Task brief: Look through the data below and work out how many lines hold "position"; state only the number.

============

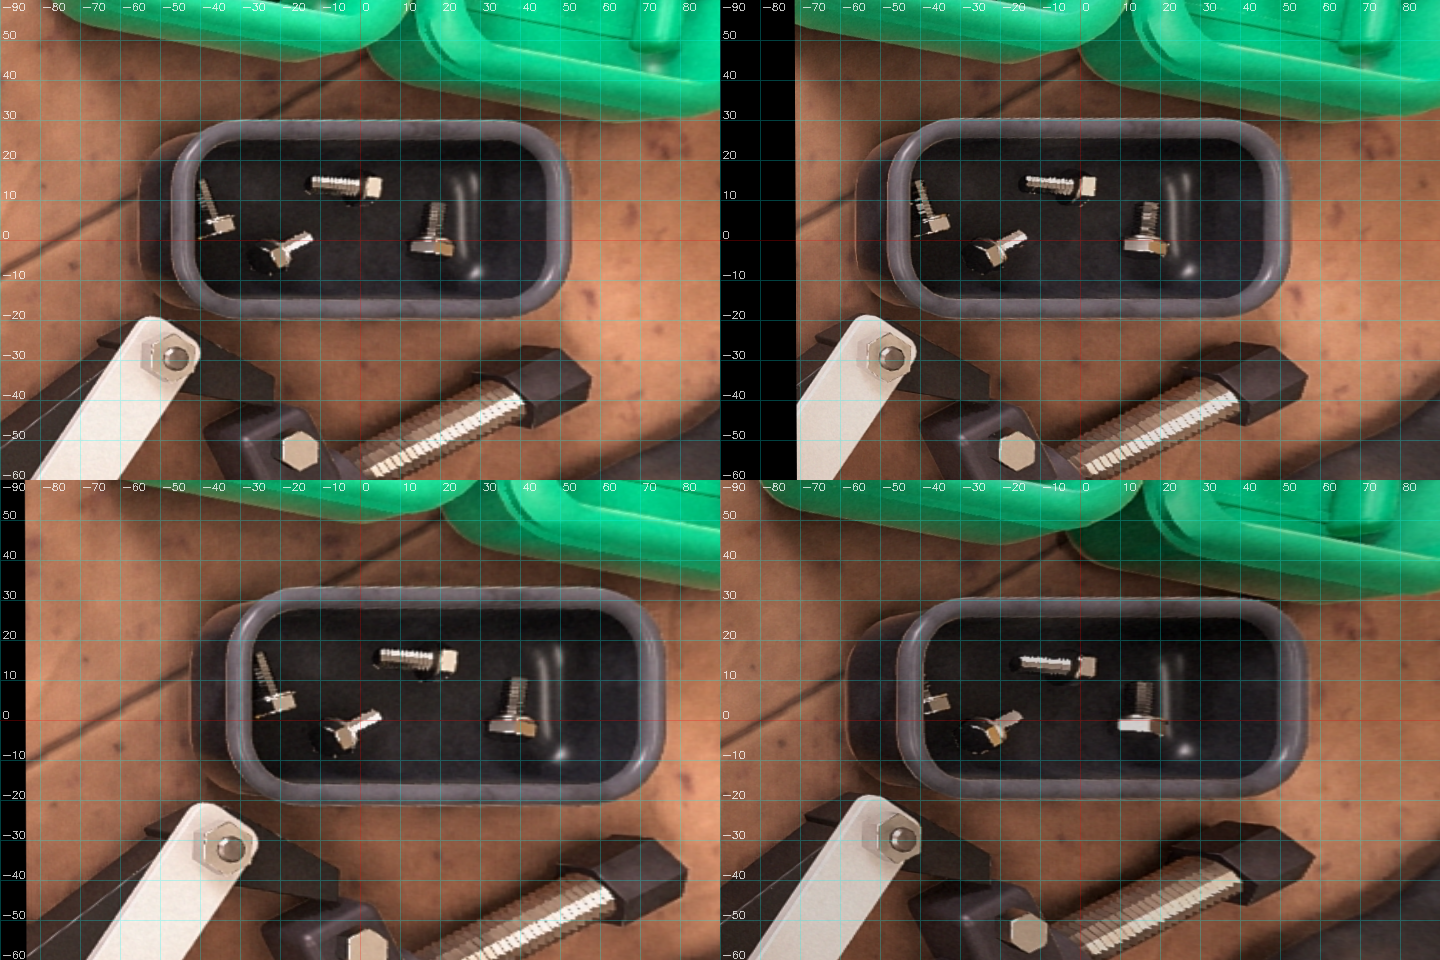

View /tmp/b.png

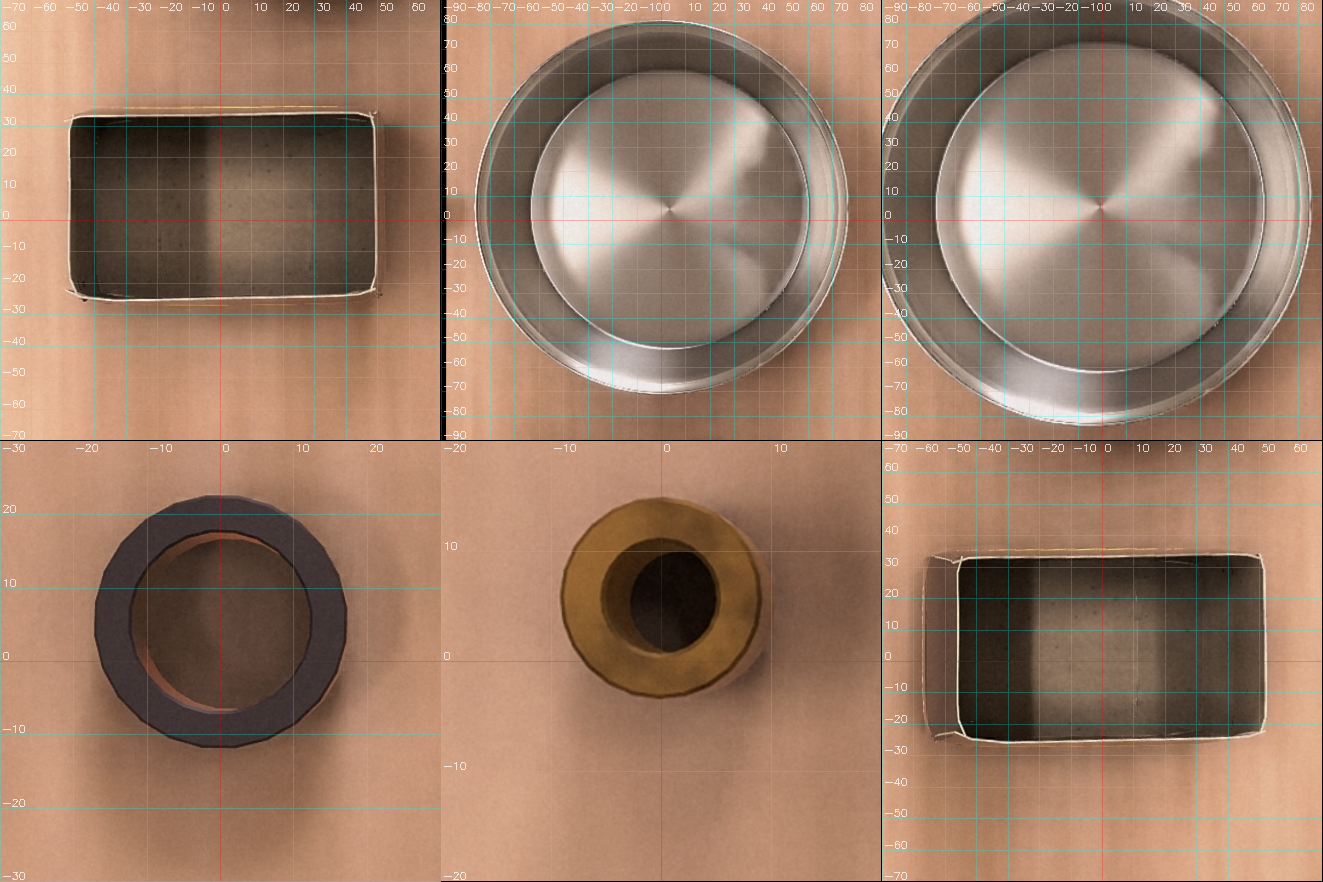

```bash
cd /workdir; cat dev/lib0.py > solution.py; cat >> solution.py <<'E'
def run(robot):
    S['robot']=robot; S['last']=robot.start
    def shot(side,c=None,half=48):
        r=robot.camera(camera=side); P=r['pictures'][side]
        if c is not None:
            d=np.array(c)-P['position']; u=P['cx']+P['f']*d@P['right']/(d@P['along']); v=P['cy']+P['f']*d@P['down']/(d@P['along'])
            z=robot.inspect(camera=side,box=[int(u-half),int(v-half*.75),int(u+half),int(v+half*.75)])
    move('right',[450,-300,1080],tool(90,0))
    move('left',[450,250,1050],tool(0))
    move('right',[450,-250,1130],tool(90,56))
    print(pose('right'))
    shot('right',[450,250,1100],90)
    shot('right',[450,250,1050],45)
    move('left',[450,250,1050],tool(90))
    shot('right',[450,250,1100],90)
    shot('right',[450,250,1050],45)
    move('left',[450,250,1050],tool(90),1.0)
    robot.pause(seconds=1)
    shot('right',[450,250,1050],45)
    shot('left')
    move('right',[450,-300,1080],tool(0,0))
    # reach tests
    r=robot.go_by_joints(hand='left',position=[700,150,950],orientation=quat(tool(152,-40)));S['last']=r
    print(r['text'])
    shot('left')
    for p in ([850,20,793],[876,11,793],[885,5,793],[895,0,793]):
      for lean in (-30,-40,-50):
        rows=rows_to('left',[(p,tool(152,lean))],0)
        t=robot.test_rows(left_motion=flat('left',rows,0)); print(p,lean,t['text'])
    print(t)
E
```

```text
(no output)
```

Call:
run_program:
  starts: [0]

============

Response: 2